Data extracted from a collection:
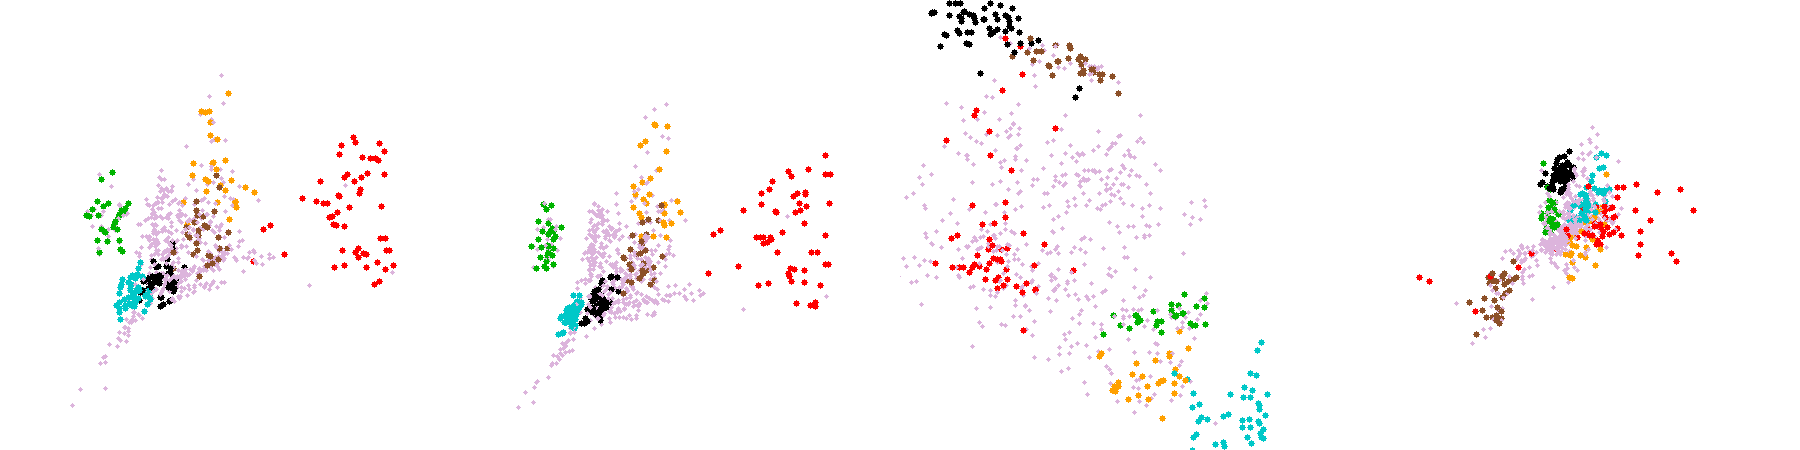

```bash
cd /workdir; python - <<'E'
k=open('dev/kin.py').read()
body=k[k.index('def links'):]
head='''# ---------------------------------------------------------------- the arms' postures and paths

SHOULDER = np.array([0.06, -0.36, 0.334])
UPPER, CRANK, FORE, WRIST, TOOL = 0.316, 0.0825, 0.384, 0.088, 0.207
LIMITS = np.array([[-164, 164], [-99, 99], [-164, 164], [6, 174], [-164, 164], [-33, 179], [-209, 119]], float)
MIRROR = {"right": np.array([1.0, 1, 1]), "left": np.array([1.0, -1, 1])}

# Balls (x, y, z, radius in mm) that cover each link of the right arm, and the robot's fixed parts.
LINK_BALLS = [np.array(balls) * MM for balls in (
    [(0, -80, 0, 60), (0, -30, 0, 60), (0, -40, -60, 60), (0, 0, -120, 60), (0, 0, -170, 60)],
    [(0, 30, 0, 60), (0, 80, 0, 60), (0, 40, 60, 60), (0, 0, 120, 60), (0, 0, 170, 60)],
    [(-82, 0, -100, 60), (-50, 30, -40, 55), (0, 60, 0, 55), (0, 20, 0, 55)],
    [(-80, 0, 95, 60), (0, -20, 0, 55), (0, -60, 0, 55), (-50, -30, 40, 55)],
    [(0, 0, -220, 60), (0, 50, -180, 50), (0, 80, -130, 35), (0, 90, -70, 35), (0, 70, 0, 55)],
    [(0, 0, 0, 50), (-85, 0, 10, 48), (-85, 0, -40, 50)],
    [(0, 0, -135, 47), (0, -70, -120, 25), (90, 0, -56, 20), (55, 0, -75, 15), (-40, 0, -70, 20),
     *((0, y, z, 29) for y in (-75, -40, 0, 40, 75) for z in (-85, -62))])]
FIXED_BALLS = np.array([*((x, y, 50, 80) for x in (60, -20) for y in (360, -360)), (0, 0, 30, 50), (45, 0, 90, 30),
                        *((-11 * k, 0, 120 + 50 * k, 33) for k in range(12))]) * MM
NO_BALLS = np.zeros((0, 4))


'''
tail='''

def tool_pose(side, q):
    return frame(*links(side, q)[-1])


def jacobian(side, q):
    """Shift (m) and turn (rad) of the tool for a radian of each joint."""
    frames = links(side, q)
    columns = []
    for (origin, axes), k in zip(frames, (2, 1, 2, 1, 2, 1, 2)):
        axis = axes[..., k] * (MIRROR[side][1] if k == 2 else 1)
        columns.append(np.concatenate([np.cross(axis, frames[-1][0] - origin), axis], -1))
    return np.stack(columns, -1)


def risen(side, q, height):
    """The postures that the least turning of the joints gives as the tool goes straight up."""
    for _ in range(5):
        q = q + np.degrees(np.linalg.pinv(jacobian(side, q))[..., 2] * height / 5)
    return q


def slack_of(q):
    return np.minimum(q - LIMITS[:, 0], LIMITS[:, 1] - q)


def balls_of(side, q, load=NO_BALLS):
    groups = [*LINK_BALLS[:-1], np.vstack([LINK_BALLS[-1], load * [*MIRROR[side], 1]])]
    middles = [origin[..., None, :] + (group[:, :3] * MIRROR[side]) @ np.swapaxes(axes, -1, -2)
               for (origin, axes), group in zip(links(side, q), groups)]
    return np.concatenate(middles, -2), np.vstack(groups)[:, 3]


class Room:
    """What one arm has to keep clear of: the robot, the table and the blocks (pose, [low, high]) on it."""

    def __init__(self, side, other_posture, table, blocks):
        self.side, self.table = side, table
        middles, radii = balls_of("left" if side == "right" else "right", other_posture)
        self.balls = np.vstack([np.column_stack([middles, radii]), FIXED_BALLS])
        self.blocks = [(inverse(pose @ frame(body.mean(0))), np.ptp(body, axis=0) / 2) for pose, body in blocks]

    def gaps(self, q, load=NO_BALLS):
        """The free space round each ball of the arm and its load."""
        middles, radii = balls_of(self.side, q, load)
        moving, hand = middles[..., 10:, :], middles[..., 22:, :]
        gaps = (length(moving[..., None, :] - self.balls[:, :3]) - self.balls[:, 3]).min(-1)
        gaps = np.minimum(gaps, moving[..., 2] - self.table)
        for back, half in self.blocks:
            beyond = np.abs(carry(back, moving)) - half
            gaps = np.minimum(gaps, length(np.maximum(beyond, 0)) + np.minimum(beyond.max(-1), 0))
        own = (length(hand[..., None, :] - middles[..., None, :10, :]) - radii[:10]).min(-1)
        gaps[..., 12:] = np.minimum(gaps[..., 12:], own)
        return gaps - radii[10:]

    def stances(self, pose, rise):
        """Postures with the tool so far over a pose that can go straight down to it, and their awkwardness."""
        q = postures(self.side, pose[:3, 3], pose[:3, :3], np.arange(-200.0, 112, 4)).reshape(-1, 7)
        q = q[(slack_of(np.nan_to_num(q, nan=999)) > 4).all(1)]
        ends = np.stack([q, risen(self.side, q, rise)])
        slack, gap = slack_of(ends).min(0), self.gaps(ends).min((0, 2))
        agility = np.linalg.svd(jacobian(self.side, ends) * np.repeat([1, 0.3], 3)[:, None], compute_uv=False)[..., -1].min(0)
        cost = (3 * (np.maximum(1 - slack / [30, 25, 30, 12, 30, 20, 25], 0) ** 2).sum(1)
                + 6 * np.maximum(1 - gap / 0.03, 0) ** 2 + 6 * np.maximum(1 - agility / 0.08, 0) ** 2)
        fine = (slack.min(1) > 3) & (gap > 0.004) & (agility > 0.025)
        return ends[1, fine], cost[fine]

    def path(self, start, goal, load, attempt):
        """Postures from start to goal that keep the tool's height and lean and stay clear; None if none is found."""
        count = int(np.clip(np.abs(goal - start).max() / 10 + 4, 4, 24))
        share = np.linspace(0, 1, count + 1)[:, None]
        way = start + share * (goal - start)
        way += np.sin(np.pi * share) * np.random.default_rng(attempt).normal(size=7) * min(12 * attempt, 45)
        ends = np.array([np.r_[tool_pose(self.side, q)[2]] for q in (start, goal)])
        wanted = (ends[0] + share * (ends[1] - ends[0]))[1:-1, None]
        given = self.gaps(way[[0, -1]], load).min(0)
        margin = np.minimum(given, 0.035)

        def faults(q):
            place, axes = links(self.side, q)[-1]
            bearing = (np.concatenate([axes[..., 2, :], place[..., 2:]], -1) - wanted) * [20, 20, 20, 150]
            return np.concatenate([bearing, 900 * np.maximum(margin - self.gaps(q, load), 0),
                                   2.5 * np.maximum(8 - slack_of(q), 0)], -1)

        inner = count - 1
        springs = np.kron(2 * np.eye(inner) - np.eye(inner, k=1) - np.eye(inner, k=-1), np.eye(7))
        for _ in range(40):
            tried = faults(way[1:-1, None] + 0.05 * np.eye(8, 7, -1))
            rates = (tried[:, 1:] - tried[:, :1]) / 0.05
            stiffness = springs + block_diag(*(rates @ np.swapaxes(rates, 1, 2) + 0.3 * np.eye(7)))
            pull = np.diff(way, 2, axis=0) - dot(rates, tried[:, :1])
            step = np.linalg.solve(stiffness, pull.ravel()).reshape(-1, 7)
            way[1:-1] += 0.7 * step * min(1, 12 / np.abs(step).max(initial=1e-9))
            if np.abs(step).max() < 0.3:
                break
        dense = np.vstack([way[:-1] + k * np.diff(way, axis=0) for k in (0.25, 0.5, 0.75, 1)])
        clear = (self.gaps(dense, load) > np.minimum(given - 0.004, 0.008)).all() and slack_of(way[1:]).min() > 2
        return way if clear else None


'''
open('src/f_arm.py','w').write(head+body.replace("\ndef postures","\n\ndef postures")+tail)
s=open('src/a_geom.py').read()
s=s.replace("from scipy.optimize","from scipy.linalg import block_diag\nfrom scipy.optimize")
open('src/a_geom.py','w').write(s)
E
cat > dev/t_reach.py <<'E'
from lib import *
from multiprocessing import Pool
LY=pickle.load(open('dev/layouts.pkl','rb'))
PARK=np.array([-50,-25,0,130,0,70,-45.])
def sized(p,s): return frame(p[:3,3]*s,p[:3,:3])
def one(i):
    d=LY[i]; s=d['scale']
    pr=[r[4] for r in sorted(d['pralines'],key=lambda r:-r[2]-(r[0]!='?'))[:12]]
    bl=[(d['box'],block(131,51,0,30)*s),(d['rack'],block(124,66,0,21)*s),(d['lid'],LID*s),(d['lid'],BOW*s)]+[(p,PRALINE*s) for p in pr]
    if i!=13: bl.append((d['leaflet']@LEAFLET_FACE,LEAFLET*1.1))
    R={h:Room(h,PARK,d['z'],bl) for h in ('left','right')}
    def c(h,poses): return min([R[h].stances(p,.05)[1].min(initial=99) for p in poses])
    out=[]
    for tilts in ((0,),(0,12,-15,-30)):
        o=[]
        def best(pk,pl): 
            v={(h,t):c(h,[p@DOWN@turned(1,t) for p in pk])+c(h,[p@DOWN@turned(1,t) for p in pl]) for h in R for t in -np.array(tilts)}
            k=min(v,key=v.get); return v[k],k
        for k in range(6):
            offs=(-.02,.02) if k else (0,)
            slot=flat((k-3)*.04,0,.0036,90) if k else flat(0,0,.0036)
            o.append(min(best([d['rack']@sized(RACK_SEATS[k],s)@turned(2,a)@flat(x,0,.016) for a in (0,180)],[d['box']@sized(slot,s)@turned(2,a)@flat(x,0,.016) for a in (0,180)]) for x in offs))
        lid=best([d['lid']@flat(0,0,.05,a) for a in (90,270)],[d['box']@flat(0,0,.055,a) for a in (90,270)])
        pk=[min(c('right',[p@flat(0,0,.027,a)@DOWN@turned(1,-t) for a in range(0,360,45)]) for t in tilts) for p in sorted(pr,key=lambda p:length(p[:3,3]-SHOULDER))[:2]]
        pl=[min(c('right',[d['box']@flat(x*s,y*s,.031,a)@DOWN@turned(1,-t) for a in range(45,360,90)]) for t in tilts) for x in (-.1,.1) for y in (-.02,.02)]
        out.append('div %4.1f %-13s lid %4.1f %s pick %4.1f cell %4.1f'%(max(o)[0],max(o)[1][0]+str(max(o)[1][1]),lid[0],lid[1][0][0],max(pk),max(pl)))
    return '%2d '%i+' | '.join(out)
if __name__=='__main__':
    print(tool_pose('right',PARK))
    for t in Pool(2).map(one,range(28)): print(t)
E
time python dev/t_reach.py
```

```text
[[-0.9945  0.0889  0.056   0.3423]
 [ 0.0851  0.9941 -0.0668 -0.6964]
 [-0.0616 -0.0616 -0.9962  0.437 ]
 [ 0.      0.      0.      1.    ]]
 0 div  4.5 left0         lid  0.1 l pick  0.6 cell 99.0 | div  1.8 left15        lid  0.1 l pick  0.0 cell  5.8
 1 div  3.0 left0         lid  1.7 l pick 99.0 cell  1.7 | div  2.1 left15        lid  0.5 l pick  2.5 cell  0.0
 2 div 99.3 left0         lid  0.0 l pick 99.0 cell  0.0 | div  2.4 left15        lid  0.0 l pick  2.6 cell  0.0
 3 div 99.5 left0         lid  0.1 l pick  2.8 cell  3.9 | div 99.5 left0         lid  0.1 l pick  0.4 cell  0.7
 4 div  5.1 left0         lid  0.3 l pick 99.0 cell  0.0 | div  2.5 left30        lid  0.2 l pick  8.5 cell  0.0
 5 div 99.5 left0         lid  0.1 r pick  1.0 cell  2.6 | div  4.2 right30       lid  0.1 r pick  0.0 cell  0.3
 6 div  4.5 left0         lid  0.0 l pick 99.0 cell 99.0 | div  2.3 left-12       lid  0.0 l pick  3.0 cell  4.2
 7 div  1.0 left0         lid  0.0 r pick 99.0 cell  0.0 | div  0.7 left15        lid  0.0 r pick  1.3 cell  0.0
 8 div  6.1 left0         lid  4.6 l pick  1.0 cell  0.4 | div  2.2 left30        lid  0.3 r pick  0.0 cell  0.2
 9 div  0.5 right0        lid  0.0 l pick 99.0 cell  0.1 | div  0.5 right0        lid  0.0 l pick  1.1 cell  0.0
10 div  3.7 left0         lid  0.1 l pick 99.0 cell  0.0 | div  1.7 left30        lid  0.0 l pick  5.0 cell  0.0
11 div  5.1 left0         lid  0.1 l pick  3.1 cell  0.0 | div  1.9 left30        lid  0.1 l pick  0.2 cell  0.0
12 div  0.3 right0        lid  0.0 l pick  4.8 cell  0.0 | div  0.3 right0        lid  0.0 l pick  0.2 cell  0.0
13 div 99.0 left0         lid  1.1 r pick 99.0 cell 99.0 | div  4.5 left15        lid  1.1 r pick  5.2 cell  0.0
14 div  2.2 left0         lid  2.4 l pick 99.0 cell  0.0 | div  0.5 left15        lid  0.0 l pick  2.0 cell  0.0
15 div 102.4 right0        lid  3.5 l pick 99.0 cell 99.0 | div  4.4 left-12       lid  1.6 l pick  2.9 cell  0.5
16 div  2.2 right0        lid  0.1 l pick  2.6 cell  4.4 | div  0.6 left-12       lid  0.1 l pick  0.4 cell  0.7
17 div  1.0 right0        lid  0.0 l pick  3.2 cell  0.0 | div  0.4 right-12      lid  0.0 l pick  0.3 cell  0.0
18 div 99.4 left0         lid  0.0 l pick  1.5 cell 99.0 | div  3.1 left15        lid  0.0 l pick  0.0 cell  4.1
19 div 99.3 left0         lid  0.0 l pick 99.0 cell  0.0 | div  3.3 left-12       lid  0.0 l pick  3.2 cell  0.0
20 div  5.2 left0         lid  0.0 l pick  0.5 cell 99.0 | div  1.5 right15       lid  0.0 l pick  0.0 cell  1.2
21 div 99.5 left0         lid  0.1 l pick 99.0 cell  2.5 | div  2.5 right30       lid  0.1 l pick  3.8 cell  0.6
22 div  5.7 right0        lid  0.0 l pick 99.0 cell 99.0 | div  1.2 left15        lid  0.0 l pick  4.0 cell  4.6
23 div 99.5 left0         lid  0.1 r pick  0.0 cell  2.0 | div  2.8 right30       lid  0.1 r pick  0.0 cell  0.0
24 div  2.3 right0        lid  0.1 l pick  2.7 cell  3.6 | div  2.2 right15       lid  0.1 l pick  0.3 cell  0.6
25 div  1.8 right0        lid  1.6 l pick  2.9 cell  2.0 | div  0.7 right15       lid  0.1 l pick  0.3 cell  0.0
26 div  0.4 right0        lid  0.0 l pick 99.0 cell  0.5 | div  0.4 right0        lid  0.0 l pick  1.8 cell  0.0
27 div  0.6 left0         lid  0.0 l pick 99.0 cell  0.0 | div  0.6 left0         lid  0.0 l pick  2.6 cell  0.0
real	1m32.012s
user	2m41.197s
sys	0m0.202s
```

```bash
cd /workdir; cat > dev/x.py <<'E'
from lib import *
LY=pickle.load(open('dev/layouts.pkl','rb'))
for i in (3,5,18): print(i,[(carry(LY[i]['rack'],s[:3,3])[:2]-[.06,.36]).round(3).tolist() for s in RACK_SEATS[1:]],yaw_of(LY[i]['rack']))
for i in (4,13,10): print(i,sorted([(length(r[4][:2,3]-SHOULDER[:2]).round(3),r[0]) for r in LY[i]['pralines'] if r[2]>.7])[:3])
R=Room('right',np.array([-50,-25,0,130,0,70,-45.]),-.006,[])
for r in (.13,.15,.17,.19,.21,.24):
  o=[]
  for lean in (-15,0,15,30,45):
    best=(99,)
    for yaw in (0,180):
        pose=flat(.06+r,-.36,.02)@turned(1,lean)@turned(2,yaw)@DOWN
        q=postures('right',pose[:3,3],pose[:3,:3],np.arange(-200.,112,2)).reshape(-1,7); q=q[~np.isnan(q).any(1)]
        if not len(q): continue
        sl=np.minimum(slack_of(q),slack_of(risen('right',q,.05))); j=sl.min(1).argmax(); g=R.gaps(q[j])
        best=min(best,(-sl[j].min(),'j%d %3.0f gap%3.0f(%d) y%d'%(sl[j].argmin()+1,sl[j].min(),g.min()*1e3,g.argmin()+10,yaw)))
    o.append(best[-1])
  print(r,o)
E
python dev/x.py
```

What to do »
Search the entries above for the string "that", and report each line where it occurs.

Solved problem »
# Balls (x, y, z, radius in mm) that cover each link of the right arm, and the robot's fixed parts.
    """The postures that the least turning of the joints gives as the tool goes straight up."""
        """Postures with the tool so far over a pose that can go straight down to it, and their awkwardness."""
        """Postures from start to goal that keep the tool's height and lean and stay clear; None if none is found."""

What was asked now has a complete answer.